Sirius darda ses yeux sur lui et Harry pria pour ne pas flancher face à l'expression à présent fermée de son parrain. Il ne lui laissa pas le temps de prononcer quoi que ce soit. S'il comprenait la méfiance des maraudeurs, il n'était pas spécialement disposé à en faire les frais plus que nécessaire.
Et puis… ils étaient toujours au milieu de la salle commune des Serpentards avec l'odeur infecte de la bombabouse. Les élèves pouvaient revenir n'importe quand avec un professeur et il aimait autant être de retour dans son propre dortoir avant que cela n'arrive.
– Je… hum, commença-t-il en hésitant, je peux savoir de quoi vous parlez ? On ne devrait pas… (Il désigna la salle commune d'un large geste de la main) … Je sais pas, pas traîner dans le coin ?
Sirius échangea un long regard avec Peter avant de hocher sèchement la tête.
– Ouais, déclara-t-il en se redressant légèrement. On s'arrache.
Il sortit de la salle commune sans un regard pour Harry qui, même si le ton de son parrain restait cordial, savait parfaitement que la discussion était loin d'être terminée. Les maraudeurs ne laisseraient jamais passer une chose pareille, soit par fierté mal placée, soit parce que tout, de son comportement à l'histoire qu'il leurs avait servie à son arrivée à Poudlard, était trop étrange pour ne pas paraître suspect.
Harry retint de justesse un soupir inquiet en se coulant à nouveau derrière le tableau d'Elizabeth Burke à la suite de Sirius et Peter. Il avait évité le pire et c'était déjà un soulagement. Il devait se focaliser sur cette seule vérité au lieu de se morfondre, et jouer le jeu. Toujours. Il préférait ne pas imaginer ce qu'il aurait pu se passer si la carte avait révélé son véritable nom.
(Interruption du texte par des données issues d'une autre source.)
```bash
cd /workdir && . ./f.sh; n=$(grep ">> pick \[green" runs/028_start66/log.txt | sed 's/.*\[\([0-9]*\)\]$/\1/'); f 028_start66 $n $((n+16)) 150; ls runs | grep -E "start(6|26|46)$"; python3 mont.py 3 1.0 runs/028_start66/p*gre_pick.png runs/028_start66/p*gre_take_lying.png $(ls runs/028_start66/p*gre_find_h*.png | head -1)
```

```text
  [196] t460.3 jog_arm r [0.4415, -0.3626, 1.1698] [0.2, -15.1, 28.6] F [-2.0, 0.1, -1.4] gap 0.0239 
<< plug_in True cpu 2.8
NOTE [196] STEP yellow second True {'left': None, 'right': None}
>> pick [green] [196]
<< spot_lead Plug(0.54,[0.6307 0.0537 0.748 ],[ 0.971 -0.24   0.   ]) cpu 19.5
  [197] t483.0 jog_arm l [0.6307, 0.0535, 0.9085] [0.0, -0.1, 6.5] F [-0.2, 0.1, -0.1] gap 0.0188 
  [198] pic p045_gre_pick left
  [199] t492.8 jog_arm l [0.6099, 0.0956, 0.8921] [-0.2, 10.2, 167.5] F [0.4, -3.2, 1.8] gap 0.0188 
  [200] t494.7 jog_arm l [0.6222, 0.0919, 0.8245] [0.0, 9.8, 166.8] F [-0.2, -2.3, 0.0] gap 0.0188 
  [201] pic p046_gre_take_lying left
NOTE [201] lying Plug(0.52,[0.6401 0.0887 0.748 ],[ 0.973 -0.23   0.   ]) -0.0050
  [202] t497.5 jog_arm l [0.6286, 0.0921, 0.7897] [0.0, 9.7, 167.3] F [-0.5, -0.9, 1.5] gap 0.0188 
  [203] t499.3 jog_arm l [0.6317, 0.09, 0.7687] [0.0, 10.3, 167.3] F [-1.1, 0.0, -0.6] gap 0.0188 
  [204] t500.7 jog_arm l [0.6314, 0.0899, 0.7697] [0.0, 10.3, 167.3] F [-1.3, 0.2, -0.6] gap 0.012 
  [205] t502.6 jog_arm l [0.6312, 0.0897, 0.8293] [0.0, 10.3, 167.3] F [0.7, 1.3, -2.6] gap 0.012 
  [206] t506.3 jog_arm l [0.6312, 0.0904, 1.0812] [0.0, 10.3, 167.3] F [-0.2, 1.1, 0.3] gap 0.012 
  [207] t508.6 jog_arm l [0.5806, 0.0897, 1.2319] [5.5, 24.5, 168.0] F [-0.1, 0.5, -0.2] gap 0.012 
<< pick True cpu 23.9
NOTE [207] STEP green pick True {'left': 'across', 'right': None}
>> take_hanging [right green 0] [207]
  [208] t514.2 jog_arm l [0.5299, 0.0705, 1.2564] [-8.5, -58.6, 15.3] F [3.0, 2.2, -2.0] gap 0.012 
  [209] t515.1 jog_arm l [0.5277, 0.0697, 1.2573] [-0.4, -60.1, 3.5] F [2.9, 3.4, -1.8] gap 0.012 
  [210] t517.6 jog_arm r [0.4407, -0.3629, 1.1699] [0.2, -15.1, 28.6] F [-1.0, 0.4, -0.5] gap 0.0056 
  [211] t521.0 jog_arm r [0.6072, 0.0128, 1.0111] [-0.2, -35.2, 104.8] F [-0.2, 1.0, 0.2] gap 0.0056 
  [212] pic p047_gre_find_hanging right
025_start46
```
Alors, même si les deux maraudeurs lui offraient à nouveau des regards en coin méfiants, même si la complicité qu'il avait eu avec Sirius chez les Serpentards ne lui paraissait que comme un lointain souvenir alors qu'ils envahissaient la salle commune de Serdaigle, même s'il savait qu'il serait confronté à un moment ou un autre, il décida que ça allait.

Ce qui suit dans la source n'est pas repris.